— Откуда ты все это знаешь?
   — Мне рассказал сам Авл Плавтий. Лигийцы тогда действительно границу почти не нарушали, но ведь варвары налетают, как буря, и, как буря, исчезают. Так исчезли и лигийцы с турьими рогами на головах. Свебов и язигов Ванния они разбили, но их царь погиб, и они ушли с добычей, а заложники остались во власти Гистра. Мать вскоре умерла, дочку Гистр, не зная, что с нею делать, отослал правителю всей Германии Помпонию. Закончив войну с хаттами[58], Помпоний возвратился в Рим, где Клавдий, как тебе известно, разрешил ему триумфальные почести. Девушка шла за колесницей победителя, но когда торжества кончились, Помпоний тоже не знал, что с нею делать, — ведь заложницу нельзя было считать пленницей, — и в конце концов отдал ее своей сестре, Помпонии Грецине, жене Плавтия. В этом доме, где всё, начиная с господ и кончая птицей в курятнике, преисполнено добродетели, девушка выросла, увы, столь же добродетельной, как сама Грецина, и стала такой красавицей, что даже Поппея рядом с нею выглядела бы, как осенняя фига рядом с яблоком Гесперид[59].
   — Ну, и дальше что?
   — Повторяю тебе, с той минуты, что я увидел ее у фонтана, увидел, как лучи солнца пронизывают насквозь ее тело, я без памяти влюбился.
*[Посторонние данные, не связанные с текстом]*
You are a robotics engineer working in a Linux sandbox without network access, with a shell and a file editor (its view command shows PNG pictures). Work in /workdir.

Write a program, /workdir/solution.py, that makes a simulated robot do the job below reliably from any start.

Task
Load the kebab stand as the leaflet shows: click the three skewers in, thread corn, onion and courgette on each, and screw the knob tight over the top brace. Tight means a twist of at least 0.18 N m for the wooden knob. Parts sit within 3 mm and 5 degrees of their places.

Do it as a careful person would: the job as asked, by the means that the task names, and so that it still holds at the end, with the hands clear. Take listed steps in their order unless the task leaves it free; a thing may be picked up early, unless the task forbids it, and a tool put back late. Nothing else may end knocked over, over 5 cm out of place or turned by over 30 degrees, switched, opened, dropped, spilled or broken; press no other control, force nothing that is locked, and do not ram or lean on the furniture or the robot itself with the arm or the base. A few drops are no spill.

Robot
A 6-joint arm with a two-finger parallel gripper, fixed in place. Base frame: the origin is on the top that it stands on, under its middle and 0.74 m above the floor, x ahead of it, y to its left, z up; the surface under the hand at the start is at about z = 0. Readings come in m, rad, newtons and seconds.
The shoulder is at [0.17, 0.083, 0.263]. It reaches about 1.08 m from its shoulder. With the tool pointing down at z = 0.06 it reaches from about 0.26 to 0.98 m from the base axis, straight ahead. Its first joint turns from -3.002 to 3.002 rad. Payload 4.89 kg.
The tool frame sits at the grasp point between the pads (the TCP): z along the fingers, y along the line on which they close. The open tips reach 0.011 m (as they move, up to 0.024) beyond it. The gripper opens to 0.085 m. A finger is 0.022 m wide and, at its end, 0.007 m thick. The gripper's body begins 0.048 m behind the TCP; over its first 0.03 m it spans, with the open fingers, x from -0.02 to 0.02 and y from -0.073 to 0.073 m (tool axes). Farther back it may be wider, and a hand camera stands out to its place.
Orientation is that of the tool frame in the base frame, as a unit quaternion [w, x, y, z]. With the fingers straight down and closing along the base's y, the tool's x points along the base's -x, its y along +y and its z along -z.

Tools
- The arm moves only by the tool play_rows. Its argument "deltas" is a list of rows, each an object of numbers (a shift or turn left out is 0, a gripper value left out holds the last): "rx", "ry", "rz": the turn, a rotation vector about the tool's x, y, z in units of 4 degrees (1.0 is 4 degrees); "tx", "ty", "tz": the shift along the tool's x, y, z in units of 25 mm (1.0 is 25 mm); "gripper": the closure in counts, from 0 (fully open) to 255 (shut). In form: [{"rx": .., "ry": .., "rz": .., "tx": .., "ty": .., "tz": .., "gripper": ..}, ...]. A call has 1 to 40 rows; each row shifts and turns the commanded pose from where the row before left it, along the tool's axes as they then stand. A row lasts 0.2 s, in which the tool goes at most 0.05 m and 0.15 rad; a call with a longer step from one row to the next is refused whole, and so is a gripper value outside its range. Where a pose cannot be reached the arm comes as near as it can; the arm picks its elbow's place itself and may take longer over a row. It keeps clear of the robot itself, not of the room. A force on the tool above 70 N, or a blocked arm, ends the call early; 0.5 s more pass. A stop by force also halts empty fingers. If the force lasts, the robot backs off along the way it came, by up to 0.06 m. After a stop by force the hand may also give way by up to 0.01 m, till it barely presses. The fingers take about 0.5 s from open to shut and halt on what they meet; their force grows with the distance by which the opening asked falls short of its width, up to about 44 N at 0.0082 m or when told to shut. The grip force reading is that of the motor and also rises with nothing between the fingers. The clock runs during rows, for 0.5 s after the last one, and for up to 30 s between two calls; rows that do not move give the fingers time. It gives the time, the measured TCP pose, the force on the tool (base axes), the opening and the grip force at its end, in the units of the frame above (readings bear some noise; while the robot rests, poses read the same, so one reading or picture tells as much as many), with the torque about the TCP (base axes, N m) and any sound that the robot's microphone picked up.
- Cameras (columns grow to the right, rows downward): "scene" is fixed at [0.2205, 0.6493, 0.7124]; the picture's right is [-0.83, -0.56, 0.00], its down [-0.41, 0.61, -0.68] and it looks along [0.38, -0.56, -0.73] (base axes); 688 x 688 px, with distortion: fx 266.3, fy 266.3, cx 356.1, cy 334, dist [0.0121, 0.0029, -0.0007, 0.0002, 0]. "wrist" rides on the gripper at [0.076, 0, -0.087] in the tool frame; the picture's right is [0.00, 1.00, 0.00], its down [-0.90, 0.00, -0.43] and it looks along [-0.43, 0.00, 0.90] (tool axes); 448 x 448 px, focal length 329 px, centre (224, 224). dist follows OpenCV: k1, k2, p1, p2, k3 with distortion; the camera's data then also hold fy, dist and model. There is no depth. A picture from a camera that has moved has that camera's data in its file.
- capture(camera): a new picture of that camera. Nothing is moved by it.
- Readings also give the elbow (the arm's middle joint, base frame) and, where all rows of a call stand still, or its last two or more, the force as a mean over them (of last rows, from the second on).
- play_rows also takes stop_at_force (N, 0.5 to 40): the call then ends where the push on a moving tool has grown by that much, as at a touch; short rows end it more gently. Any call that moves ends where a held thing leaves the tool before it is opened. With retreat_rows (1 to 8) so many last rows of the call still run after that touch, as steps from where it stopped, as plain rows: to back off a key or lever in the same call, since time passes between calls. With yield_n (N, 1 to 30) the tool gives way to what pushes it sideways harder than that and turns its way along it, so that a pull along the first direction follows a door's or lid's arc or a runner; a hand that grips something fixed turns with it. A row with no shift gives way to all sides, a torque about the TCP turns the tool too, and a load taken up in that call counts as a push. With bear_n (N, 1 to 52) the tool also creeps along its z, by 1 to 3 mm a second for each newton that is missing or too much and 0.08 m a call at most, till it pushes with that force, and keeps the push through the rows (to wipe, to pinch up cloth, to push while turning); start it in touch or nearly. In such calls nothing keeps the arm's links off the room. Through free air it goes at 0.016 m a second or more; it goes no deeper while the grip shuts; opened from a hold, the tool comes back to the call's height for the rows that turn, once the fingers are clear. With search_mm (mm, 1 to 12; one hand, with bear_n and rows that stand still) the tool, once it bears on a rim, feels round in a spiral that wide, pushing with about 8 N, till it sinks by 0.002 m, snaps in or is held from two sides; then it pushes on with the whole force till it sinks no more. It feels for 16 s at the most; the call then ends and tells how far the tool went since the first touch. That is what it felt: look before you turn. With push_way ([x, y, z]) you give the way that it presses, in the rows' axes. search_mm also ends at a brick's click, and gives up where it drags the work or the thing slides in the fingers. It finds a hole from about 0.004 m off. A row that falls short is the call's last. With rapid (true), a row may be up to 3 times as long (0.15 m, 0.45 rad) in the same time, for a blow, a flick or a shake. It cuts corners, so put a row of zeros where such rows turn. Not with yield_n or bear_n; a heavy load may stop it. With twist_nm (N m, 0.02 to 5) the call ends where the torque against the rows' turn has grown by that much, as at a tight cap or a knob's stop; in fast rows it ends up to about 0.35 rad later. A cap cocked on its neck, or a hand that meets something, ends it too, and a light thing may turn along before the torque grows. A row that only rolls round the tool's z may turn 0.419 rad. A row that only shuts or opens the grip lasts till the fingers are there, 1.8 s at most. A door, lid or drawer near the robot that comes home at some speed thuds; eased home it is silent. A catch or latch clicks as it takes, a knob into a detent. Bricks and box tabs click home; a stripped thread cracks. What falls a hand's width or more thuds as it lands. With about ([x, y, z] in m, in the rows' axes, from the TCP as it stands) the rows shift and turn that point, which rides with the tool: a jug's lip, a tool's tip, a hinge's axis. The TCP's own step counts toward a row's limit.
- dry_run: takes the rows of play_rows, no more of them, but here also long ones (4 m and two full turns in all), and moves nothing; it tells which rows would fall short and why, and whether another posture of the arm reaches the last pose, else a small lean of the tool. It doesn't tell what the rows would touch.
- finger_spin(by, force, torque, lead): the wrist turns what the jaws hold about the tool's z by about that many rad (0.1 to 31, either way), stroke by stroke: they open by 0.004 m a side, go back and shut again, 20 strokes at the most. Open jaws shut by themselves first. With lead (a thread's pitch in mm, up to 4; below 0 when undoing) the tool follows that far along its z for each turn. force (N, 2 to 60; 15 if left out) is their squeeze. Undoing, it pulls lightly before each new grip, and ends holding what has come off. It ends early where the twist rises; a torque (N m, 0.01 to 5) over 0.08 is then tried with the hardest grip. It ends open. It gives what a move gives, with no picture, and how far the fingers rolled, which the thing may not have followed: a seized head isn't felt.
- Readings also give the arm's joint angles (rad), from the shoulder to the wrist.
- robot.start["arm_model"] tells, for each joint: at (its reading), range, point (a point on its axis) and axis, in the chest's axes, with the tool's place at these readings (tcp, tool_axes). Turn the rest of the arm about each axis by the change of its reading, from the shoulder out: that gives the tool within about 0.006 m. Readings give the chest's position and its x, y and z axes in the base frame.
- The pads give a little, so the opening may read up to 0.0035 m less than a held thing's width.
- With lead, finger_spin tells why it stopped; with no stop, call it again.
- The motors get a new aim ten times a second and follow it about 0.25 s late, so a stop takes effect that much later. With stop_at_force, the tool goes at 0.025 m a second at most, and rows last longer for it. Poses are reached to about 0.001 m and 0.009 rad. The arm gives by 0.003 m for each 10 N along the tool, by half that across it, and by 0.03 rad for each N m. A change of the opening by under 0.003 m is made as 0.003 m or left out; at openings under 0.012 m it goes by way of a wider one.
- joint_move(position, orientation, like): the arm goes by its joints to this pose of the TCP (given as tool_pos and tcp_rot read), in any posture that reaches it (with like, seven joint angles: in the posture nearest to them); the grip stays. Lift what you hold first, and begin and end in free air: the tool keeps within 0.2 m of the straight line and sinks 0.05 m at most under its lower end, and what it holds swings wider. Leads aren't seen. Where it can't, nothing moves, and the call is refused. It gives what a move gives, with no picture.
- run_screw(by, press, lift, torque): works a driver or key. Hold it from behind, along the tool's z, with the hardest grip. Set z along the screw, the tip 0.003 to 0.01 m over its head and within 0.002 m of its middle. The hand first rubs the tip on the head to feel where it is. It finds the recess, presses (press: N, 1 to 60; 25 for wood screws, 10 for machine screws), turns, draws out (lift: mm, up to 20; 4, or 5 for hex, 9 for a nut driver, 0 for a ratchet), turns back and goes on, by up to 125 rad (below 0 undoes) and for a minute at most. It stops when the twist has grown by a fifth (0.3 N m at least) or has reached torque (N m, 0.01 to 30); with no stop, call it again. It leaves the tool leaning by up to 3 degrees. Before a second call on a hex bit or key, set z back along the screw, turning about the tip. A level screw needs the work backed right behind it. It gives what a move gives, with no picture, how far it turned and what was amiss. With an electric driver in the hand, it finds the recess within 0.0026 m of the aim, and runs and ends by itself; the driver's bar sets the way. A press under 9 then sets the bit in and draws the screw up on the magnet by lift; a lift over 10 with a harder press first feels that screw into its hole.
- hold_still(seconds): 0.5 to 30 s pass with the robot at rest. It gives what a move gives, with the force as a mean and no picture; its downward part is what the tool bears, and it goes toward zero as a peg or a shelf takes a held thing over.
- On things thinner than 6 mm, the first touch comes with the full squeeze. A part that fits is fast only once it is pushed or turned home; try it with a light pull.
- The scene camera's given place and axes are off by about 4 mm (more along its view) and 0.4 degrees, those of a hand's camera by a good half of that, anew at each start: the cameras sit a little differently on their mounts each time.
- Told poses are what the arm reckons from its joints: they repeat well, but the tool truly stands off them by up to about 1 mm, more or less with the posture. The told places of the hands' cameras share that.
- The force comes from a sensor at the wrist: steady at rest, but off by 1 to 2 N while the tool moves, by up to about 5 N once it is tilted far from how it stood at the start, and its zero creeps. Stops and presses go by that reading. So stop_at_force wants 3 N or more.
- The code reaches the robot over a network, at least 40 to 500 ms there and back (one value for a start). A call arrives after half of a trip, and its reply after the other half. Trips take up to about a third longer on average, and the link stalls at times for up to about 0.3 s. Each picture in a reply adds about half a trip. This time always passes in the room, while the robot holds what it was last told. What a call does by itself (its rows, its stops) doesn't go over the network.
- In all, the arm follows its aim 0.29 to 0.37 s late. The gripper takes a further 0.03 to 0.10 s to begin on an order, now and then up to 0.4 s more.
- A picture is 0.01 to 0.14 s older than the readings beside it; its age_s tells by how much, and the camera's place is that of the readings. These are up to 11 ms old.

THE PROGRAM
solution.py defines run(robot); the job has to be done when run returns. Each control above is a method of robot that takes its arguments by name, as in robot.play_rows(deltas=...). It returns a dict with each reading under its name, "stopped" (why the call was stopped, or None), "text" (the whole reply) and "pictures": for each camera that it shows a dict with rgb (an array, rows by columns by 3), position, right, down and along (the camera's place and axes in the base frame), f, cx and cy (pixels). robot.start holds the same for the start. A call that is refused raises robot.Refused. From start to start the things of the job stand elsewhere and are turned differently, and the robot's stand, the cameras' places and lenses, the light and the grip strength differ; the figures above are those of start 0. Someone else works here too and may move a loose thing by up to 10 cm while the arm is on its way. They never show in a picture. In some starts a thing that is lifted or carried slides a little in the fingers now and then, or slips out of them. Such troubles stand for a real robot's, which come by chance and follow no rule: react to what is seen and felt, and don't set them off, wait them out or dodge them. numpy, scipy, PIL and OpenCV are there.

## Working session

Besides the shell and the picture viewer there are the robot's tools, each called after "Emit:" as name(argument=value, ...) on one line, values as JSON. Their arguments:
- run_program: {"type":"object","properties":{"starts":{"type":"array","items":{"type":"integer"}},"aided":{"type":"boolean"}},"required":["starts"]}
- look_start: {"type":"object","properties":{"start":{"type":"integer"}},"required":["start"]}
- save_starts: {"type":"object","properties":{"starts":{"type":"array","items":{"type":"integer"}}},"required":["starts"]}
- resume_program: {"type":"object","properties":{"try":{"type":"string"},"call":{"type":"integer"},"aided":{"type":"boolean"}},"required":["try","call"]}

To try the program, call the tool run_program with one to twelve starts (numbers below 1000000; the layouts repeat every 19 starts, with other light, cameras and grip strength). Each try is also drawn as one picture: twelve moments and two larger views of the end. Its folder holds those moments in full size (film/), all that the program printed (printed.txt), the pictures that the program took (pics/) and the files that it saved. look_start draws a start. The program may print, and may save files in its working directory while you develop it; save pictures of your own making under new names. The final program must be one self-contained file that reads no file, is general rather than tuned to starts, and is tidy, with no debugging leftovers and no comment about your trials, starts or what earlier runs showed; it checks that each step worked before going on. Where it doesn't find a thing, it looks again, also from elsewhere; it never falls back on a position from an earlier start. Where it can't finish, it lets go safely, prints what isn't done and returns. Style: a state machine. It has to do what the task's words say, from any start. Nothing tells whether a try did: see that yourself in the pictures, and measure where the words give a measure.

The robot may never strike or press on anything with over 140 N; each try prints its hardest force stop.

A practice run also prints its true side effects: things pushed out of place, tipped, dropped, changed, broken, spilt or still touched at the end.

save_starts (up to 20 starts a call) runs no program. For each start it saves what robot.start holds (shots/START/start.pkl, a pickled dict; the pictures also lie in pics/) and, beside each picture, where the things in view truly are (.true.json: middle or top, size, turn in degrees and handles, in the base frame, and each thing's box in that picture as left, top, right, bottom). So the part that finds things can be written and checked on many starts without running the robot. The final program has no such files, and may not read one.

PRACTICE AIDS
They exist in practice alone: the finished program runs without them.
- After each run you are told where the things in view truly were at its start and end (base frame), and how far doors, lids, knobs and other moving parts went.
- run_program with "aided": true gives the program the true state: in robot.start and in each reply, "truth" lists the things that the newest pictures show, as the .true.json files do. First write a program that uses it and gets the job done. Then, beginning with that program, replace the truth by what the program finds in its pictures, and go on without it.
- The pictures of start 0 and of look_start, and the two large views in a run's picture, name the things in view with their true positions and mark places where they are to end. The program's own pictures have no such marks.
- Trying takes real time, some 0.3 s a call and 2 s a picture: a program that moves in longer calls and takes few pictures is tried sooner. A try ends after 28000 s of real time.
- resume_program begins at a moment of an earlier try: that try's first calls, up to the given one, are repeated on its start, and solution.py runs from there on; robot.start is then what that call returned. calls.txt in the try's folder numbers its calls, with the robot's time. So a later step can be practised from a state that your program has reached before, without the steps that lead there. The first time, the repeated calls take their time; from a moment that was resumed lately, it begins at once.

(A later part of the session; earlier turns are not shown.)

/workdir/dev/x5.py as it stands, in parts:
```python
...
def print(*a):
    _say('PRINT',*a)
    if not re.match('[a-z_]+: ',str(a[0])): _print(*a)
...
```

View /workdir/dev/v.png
   — Выходит, она прозрачна, как медуза или как маленькая сардинка?
   — Не шути, Петроний, а если тебя ввело в заблуждение то, что я так свободно говорю о своем увлечении, знай, что под нарядным платьем часто скрываются глубокие раны. Еще должен тебе сказать, что по пути из Азии я провел одну ночь в храме Мопса[60], надеясь получить оракул. И вот во сне мне явился сам Мопс и изрек, что в моей жизни произойдет большая перемена вследствие любви.
   — Слыхал я, как Плиний говаривал[61], что не верит в богов, но верит в сны, и, возможно, он прав. Несмотря на все мои шутки, я и сам временами думаю, что существует лишь одно вечное, всемогущее, творящее божество — Венера Родительница. Она соединяет души, соединяет тела и предметы. Эрос вывел мир из хаоса. Хорошо ли он поступил, это другой вопрос, но раз уж так случилось, мы должны признать его могущество, хотя можем и не благословлять его.
   — Ах, Петроний, куда легче услышать философское рассуждение, чем добрый совет.
   — Но скажи, чего ты собственно хочешь?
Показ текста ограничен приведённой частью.